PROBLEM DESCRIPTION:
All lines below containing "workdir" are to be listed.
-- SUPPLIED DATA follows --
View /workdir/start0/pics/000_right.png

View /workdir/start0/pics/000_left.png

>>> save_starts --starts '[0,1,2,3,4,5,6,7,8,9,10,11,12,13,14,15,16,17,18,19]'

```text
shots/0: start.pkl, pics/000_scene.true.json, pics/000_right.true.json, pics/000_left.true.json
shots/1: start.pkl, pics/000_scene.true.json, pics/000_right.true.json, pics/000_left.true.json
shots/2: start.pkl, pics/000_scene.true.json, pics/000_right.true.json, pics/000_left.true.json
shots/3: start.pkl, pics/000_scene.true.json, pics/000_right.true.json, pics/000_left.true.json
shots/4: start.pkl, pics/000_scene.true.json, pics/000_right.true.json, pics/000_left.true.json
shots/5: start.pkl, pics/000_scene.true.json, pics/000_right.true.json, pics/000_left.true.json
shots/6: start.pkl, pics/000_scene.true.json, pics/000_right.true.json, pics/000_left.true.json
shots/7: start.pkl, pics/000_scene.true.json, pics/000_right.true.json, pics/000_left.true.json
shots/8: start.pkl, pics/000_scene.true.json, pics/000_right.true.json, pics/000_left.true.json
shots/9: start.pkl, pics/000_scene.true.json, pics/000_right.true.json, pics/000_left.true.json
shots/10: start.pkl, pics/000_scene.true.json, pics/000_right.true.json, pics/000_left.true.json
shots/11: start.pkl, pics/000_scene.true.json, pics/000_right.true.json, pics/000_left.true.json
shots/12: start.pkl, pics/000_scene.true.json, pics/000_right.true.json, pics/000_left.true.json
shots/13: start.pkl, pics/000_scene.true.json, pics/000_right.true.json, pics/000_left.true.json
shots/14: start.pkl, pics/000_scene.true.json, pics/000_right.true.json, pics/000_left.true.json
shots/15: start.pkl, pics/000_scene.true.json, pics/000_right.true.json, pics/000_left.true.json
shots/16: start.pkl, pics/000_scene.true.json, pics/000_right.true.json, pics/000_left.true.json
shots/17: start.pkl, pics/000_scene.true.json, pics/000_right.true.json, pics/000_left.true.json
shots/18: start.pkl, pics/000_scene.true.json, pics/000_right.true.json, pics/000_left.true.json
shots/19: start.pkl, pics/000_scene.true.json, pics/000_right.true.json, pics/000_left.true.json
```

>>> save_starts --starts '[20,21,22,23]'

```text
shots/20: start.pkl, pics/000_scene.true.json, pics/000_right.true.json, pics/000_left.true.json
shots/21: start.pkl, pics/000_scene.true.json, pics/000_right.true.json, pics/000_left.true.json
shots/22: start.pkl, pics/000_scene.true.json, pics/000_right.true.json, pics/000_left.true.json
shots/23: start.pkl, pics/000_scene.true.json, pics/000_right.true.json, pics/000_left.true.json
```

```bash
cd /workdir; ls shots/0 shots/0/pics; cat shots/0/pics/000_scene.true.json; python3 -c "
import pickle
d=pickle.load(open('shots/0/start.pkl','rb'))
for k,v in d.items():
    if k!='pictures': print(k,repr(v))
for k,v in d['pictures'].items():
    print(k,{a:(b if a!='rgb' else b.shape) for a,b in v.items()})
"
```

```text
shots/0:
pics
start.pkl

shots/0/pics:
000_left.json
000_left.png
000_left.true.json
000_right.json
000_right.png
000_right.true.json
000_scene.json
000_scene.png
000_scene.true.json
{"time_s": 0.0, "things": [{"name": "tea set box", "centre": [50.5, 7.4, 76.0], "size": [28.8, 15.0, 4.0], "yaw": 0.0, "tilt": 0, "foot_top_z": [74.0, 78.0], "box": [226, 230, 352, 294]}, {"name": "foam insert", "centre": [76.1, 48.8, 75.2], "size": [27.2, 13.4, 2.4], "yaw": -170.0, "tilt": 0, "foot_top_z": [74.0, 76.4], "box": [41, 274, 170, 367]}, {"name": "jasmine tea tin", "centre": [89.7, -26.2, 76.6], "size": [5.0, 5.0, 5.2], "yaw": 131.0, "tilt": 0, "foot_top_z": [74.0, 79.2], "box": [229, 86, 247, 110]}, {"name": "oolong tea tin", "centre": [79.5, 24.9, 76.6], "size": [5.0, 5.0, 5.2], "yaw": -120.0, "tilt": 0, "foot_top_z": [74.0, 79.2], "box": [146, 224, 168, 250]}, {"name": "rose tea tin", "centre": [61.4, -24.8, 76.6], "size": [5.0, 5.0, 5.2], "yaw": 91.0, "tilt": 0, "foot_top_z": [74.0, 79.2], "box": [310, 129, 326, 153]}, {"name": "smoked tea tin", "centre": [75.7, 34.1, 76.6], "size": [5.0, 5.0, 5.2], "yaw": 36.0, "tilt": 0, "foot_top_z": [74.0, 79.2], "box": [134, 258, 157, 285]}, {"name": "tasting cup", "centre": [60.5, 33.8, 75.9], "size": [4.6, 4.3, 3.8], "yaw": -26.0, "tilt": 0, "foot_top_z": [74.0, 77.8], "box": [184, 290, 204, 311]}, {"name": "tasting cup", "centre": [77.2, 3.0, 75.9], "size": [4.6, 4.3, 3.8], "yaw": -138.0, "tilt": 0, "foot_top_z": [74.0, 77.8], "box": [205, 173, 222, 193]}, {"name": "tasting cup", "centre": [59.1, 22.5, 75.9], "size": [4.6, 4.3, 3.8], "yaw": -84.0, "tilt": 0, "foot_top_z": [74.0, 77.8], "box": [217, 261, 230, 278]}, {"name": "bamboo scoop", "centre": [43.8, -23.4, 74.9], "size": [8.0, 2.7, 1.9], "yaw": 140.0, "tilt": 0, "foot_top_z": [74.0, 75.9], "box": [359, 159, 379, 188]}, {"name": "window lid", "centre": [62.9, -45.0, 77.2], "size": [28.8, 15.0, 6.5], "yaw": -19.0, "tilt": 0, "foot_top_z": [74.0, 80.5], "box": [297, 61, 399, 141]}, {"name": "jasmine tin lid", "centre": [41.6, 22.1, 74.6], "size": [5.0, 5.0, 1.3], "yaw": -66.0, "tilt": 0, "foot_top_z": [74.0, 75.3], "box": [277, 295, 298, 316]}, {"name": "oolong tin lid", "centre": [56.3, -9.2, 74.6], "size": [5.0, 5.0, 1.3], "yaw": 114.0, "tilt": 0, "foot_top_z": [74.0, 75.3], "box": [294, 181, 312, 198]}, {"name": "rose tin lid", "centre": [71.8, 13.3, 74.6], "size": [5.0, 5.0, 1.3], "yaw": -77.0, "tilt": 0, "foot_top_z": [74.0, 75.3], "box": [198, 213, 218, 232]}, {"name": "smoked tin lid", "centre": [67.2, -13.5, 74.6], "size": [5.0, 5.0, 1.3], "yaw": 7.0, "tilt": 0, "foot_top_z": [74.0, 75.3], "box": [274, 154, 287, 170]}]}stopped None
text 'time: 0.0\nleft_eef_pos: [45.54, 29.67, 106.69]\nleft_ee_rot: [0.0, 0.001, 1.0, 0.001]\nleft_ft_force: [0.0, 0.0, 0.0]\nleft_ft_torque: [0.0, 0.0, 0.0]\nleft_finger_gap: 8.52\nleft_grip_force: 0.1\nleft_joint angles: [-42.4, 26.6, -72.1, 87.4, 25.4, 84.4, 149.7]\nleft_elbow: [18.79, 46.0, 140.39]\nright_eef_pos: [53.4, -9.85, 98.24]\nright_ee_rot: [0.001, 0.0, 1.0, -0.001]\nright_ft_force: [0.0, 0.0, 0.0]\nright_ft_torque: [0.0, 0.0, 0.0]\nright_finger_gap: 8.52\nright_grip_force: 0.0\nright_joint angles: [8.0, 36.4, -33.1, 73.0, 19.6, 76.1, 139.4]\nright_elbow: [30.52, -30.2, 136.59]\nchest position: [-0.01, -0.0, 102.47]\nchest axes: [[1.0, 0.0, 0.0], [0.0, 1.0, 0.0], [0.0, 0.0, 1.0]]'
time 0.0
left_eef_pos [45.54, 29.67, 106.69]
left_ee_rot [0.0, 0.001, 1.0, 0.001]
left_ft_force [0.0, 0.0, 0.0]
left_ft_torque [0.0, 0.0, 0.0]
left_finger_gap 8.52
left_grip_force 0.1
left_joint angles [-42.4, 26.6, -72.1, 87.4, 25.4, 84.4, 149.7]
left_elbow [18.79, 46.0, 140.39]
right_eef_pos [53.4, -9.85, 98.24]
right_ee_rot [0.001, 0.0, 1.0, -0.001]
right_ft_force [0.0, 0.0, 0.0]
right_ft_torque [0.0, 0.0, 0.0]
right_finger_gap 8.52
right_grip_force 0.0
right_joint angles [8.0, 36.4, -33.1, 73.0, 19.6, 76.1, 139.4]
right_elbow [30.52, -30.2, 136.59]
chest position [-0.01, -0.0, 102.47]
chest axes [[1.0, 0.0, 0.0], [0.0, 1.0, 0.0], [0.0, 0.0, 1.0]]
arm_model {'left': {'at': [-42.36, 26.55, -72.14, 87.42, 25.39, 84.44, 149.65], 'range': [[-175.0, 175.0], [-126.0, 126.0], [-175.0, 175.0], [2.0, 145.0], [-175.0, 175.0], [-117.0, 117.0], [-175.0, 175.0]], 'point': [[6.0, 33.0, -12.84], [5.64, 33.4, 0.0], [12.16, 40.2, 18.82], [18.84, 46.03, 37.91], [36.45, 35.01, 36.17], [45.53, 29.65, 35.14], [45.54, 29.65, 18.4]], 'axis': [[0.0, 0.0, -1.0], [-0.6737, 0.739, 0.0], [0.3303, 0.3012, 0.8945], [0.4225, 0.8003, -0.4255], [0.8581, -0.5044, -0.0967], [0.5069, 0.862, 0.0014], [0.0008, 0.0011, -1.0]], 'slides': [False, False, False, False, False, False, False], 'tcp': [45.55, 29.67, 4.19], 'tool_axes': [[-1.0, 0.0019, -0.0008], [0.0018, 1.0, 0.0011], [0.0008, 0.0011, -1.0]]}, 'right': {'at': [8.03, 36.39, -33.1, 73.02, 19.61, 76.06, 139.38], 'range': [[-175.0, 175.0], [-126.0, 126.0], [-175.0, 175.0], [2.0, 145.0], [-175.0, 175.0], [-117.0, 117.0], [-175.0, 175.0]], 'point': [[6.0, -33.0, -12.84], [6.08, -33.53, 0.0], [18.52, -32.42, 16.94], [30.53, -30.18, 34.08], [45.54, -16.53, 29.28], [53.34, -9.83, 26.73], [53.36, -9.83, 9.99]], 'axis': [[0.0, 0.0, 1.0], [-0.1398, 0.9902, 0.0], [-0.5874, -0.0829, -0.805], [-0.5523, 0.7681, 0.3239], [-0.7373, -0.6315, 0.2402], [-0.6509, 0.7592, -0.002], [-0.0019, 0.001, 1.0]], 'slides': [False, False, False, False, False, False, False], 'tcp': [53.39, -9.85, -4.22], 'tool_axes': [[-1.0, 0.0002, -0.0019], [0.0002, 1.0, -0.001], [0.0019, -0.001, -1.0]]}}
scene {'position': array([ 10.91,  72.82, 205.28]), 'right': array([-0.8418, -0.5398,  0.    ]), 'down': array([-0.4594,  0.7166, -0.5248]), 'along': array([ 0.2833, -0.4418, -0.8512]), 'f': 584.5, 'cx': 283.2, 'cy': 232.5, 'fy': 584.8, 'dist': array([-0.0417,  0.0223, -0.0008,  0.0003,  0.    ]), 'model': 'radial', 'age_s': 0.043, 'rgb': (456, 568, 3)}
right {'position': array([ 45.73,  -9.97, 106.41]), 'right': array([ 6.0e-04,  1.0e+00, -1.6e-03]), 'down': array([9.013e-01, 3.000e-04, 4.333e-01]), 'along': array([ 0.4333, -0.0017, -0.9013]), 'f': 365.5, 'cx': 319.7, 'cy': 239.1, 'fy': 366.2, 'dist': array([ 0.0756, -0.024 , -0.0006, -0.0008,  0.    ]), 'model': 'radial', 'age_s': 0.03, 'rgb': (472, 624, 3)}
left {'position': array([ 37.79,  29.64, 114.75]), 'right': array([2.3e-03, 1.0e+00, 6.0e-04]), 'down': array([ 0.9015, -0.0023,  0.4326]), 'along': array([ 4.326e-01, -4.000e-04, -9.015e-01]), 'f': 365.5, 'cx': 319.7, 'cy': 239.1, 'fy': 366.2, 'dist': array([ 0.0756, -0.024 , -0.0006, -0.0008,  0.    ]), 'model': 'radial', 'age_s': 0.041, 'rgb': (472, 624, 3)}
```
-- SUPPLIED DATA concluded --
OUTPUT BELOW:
View /workdir/start0/pics/000_right.png
View /workdir/start0/pics/000_left.png
cd /workdir; ls shots/0 shots/0/pics; cat shots/0/pics/000_scene.true.json; python3 -c "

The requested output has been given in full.